Parenting And Dealing With Disobedience

By  | 

Many parents of young children here in the West instinctively view obedience as a virtue and disobedience as a vice. This is because at the unconscious level the parental relationship reinforcers the pleasant feeling of being godlike, of being the ultimate source of authority and power. Disobedience from the child can therefore create an irrational, over the top emotional response in the parent since this disobedience throws into doubt the anxiety reducing sense of being all wise, all knowing, all powerful.

This isn’t meant to demean the hard work parents put in or the really good job they’re doing, only to highlight an unconscious aspect of human psychology that can cause unintended consequences in the development of the young child. Because individualization¬†necessarily¬†means disobedience to one degree or another, it means going against the grain, it means challenging certain taken for granted cultural norms and values, it means testing limits, pushing buttons, pushing back.

In the existential sense obedience isn’t necessarily good or bad and disobedience isn’t necessarily good or bad. The determination of good or bad is dependent upon the type of authority being obeyed or disobeyed.
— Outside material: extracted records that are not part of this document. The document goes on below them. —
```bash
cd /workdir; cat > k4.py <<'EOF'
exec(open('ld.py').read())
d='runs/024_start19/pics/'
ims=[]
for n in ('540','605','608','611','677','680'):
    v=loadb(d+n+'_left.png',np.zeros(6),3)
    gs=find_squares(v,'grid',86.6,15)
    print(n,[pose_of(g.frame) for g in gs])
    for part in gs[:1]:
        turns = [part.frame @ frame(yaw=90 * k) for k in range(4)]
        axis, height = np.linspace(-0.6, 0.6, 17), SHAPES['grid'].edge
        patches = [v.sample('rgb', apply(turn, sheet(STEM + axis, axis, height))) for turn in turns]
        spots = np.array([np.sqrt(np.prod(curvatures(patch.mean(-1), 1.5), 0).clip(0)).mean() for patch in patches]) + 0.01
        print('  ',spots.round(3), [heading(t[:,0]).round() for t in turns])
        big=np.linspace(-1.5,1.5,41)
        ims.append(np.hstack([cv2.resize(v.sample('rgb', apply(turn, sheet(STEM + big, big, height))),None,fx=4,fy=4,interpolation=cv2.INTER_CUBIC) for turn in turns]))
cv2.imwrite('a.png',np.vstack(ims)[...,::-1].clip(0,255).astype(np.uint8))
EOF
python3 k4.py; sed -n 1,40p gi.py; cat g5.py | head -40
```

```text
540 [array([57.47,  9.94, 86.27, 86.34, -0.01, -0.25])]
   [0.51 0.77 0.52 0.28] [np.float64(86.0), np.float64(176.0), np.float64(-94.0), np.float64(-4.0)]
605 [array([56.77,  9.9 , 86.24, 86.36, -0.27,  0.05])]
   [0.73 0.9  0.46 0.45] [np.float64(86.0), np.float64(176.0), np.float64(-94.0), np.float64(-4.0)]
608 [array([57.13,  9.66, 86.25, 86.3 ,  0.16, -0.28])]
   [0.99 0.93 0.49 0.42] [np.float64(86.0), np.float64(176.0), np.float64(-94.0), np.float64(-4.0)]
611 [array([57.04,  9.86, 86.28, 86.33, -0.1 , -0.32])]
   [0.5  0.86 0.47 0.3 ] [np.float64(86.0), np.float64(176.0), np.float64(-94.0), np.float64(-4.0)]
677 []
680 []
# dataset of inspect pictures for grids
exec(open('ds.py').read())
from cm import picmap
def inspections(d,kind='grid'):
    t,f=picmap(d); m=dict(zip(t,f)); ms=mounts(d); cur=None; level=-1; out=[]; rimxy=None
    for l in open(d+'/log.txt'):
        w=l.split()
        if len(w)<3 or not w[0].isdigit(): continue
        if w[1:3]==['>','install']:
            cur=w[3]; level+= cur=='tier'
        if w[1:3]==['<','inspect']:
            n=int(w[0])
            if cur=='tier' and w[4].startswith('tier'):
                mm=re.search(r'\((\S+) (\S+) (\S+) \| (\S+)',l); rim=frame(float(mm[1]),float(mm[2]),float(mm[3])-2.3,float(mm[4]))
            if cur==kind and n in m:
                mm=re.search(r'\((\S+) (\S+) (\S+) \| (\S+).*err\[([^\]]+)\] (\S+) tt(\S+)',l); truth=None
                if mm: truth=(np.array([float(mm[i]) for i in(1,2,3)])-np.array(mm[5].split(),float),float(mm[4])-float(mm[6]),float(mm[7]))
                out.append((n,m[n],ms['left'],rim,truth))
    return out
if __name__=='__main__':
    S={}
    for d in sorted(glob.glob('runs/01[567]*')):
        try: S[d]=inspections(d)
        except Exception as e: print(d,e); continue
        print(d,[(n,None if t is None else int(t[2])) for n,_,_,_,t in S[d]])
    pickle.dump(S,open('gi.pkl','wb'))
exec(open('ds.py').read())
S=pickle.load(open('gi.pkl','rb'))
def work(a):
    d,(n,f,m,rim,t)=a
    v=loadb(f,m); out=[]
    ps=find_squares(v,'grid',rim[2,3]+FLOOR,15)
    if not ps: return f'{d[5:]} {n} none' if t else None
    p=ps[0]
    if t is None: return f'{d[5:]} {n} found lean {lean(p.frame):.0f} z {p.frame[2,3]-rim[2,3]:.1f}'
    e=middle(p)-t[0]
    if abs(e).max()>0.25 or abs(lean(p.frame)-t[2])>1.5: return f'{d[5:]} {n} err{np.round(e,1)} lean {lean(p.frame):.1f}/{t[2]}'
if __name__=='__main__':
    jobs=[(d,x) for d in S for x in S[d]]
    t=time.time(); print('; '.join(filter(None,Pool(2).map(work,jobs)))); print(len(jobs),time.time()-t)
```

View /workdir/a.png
If the authority is rational then obedience is indicated, if the authority is irrational then disobedience is indicated.

When kids ask “Why?” and parents respond with exasperation “Because I said so” it’s one sign pointing towards irrational forces operating. Of course there may be very good rational reasons behind that “Because I said so” like keeping the child safe, but our point here is that the onus is on the adult to have the courage to investigate the situation further and see whether or not the frustration bubbling up from the episode of disobedience has to do with inhabiting a role of irrational authority where obedience is demanded in order to get certain irrational psychological and emotional needs met.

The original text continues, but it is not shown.